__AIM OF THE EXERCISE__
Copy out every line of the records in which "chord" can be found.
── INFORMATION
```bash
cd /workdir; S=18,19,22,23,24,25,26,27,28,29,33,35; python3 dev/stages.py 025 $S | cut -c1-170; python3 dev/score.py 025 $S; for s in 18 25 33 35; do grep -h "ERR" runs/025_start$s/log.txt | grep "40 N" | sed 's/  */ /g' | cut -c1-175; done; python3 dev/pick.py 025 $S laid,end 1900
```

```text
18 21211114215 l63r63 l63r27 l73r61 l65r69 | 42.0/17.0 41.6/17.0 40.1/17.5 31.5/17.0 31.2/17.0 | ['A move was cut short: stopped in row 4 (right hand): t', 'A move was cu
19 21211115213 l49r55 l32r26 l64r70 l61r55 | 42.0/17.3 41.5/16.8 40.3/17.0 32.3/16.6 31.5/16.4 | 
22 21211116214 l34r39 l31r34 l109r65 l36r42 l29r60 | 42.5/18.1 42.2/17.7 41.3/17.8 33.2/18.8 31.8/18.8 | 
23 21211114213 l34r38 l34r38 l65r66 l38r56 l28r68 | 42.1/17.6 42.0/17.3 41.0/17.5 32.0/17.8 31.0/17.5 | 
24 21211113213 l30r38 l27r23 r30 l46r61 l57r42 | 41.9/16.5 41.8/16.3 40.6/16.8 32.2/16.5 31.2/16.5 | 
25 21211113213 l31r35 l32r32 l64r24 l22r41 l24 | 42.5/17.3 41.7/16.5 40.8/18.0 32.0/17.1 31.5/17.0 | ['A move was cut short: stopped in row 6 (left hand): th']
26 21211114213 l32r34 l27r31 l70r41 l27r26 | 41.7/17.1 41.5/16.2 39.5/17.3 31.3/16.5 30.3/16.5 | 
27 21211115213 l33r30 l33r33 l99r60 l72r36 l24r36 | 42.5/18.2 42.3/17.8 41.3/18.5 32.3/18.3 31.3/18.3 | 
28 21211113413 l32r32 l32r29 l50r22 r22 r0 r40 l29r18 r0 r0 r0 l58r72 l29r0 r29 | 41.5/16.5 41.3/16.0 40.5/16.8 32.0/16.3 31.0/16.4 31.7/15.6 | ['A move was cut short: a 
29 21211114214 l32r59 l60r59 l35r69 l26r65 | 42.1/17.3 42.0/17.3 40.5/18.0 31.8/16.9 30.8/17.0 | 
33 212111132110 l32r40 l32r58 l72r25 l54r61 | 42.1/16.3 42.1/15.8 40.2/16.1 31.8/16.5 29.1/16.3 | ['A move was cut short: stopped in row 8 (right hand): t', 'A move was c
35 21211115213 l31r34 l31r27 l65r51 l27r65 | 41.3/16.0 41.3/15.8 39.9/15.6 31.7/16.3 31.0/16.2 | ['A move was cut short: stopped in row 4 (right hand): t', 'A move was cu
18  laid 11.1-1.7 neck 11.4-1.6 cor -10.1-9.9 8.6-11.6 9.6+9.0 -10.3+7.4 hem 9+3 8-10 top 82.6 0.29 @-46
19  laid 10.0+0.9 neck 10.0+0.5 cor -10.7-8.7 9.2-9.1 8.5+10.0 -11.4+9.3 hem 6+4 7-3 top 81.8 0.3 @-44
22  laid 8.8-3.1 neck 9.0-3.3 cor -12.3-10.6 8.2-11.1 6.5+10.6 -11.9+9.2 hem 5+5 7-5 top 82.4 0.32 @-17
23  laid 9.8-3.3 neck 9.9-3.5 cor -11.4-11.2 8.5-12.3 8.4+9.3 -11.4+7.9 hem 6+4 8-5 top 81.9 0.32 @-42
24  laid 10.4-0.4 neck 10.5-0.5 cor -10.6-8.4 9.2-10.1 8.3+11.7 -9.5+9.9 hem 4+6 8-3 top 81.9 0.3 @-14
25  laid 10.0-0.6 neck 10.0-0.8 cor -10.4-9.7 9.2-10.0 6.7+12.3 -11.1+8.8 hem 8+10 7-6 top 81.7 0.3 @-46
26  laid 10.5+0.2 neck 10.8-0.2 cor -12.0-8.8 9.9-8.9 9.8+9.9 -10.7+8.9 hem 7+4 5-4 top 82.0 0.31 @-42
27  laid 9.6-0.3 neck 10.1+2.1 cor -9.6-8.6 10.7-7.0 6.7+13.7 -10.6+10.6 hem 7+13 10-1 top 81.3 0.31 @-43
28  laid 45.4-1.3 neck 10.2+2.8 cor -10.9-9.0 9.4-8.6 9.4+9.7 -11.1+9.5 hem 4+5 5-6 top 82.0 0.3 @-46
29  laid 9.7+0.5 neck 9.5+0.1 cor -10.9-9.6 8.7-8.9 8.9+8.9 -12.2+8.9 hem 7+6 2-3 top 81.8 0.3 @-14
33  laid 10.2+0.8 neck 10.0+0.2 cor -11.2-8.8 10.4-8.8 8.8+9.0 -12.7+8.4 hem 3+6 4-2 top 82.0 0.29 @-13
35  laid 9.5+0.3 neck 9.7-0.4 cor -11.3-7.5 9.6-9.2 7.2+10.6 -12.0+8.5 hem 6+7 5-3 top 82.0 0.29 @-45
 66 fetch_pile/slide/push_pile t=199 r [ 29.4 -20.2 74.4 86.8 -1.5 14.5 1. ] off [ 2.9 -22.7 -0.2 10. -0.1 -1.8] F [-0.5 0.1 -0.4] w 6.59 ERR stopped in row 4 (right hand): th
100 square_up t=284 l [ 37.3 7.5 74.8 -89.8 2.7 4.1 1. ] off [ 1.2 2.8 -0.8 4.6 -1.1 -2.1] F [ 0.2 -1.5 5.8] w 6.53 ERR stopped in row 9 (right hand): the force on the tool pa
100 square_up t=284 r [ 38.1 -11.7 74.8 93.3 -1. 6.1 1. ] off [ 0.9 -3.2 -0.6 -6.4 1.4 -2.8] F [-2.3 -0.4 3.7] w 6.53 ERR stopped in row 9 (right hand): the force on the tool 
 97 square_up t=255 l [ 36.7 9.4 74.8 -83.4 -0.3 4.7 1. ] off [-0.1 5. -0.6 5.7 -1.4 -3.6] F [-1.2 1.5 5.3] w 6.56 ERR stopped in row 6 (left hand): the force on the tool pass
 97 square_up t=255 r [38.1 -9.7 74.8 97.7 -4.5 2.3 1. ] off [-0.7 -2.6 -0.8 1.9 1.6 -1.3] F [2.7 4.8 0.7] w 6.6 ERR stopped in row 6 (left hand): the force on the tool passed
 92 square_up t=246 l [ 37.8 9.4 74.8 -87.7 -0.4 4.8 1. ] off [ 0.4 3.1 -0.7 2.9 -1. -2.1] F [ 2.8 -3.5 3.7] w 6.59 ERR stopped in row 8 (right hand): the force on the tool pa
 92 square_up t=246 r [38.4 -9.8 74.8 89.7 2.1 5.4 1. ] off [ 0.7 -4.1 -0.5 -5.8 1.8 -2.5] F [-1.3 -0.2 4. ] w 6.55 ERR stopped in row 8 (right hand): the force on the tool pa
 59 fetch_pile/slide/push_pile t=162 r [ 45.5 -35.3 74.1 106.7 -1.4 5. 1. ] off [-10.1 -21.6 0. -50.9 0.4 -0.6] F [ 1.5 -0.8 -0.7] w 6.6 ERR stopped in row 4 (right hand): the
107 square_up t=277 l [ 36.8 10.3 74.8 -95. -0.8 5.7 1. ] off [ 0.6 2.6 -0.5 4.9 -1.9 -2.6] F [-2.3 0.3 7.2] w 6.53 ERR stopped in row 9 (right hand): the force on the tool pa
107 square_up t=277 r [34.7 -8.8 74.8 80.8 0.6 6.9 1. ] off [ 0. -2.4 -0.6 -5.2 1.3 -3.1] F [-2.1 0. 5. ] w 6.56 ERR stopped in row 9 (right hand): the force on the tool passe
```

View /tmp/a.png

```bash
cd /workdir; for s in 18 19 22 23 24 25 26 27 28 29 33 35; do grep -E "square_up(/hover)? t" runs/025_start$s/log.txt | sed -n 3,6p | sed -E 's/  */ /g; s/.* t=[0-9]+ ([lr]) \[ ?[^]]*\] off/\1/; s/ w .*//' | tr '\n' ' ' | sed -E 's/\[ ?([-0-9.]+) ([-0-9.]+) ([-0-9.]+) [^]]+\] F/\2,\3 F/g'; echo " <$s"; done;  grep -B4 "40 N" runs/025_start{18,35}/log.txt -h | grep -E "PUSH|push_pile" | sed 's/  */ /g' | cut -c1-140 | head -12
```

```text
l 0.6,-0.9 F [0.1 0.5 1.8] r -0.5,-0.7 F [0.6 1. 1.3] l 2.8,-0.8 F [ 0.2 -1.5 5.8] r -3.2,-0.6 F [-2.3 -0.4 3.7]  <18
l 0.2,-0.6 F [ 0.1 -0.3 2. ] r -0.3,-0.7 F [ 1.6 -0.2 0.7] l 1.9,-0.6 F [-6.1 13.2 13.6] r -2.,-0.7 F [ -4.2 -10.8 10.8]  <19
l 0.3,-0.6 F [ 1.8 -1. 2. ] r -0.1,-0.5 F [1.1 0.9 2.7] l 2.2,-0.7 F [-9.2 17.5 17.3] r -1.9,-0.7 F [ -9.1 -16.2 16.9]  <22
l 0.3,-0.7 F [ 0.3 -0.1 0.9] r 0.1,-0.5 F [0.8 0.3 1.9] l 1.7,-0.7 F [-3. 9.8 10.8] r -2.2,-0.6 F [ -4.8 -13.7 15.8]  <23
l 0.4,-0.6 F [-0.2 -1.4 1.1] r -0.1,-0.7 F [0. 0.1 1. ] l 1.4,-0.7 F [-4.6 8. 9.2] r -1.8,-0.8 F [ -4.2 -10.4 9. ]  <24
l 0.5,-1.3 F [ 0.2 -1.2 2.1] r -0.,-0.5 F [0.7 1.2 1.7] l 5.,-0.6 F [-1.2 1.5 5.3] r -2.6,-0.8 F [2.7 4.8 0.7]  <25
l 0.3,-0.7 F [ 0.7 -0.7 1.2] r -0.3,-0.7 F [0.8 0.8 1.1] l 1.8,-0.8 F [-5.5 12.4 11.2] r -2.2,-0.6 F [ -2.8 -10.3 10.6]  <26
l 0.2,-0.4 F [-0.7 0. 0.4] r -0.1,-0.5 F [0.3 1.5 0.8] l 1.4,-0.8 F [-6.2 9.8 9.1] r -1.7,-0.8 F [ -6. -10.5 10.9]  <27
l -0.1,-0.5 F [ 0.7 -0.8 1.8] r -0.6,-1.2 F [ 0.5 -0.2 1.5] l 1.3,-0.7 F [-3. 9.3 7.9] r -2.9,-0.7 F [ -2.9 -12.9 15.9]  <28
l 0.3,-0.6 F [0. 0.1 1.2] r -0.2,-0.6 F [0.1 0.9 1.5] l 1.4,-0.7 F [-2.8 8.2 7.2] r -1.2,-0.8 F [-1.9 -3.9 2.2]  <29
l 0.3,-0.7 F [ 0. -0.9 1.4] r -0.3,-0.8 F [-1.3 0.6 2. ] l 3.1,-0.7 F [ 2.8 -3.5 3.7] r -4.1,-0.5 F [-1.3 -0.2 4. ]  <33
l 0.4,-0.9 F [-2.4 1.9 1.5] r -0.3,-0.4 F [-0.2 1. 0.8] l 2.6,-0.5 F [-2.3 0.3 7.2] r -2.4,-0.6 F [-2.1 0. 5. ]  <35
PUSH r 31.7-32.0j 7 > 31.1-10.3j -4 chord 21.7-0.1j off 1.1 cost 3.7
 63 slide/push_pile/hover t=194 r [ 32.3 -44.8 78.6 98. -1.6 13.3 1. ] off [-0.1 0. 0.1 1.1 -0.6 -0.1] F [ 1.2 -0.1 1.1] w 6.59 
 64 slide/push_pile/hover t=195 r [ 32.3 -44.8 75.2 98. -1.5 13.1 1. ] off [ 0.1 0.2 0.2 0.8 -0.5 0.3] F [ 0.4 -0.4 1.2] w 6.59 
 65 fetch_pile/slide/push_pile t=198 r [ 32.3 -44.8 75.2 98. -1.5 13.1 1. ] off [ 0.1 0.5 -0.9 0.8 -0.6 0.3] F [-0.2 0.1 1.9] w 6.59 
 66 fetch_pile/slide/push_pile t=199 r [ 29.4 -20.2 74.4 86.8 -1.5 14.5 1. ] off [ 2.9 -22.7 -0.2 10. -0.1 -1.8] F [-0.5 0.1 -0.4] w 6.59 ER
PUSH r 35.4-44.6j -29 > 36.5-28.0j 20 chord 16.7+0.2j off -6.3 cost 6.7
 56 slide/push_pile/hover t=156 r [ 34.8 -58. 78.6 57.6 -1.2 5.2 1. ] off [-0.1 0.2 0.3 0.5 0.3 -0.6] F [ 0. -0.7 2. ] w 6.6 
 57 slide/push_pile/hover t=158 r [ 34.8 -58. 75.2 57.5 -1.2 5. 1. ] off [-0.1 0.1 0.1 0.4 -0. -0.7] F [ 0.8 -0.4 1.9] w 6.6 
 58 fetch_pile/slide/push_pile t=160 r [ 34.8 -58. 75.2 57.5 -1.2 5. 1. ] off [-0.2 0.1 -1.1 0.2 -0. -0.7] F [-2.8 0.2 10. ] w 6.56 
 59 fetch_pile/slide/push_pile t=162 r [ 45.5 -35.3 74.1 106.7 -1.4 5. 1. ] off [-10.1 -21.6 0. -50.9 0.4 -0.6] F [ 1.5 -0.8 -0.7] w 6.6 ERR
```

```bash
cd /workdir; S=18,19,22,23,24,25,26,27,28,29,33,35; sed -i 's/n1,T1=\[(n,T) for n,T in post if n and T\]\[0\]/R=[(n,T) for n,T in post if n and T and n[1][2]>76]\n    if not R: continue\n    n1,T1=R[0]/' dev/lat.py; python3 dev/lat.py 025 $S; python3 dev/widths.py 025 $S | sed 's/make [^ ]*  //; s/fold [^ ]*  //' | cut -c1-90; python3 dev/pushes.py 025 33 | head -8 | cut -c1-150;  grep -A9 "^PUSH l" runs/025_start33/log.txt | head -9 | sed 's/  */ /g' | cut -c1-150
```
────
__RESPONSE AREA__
PUSH r 31.7-32.0j 7 > 31.1-10.3j -4 chord 21.7-0.1j off 1.1 cost 3.7
PUSH r 35.4-44.6j -29 > 36.5-28.0j 20 chord 16.7+0.2j off -6.3 cost 6.7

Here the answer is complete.